Rixen nannte dies "bizarr" und sprach von einem "bedenklichen Arrangement zwischen Staat und Kirche". Der Staat verstecke sich hinter der angeblich bewährten Kooperation mit den Kirchen. "All die kirchlichen Entschuldigungsroutinen, all die gekonnt weggeweinten Krokodilstränen, all die Rituale der Folgenlosigkeit, sie lenken nur davon ab, dass die katholische Kirche seit etwa zwanzig Jahren mit freundlicher Duldung des Staates die Aufarbeitung verschleppt", monierte Rixen, der auch Mitglied im Deutschen Ethikrat ist.

Die mögliche Nähe von Kommissionsmitgliedern zum kirchlichen Milieu berge die Gefahr der Befangenheit. "Wenn dann noch Betroffene offenbar deshalb ausgewählt werden, weil sie 'den Bischof verstehen', sollte spätestens dann klar sein: Die Aufarbeitungskommissionen lassen sich personell auf Linie bringen, und ihre Unabhängigkeit wird zur reinen Fassade.

Claus: Politik will mehr Verantwortung übernehmen

Die Missbrauchsbeauftragte der Bundesregierung, Kerstin Claus, kann Rixens Kritik nach eigener Aussage nachvollziehen. Die Politik habe es in der vergangenen Legislaturperiode aber abgelehnt, selbst stärker Verantwortung zu übernehmen und für eine unabhängige Aufarbeitung zu sorgen, sagte Claus am Mittwoch der Katholischen Nachrichten-Agentur (KNA). In der damaligen Konstellation sei für ihren Vorgänger Rörig, der die Verhandlungen geführt hatte, deswegen "leider nicht mehr drin gewesen", so Claus.

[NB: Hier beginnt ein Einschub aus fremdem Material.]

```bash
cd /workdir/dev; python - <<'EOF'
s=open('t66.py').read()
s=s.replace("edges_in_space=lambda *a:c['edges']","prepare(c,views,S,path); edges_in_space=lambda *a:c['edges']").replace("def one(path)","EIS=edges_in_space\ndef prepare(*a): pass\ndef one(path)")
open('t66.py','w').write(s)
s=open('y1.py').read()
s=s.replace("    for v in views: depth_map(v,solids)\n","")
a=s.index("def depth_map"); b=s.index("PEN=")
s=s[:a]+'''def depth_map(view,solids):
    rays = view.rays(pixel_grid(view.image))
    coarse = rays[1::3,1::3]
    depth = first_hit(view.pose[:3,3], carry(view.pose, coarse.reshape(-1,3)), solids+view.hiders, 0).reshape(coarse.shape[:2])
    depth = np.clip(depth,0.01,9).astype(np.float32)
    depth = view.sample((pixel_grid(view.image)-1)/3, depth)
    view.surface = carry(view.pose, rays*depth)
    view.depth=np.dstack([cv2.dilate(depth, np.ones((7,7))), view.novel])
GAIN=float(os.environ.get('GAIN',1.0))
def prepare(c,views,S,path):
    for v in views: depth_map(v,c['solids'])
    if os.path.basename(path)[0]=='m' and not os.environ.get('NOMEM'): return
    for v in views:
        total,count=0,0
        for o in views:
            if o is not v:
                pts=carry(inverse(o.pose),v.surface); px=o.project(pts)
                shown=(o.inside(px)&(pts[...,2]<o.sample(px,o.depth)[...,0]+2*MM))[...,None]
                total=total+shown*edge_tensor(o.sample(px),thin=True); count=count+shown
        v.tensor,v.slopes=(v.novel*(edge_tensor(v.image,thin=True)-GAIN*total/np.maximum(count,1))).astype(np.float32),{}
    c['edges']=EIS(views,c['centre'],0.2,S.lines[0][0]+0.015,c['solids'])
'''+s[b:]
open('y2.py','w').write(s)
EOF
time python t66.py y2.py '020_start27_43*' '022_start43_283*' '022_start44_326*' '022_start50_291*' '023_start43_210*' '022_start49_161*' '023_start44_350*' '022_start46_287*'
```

Sie sei aber zuversichtlich, dass die derzeitige Regierung sich stärker engagieren wolle.

Claus betonte, mit der Ampelregierung habe sich die politische Situation verändert. Sie habe in ihrem Koalitionsvertrag eine gesetzliche Verankerung ihres Amtes vorgesehen und ein gesetzlich verankertes Recht auf Aufarbeitung als Option genannt. Aus ihrer Sicht müsse auch die ehrenamtlich tätige unabhängige Aufarbeitungskommission über das Gesetzgebungsverfahren mehr Rechte erhalten und auf eine gesetzliche Grundlage gestellt werden. (mal/KNA)

20.7., 16 Uhr: Ergänzt um Stellungnahme von Kerstin Claus.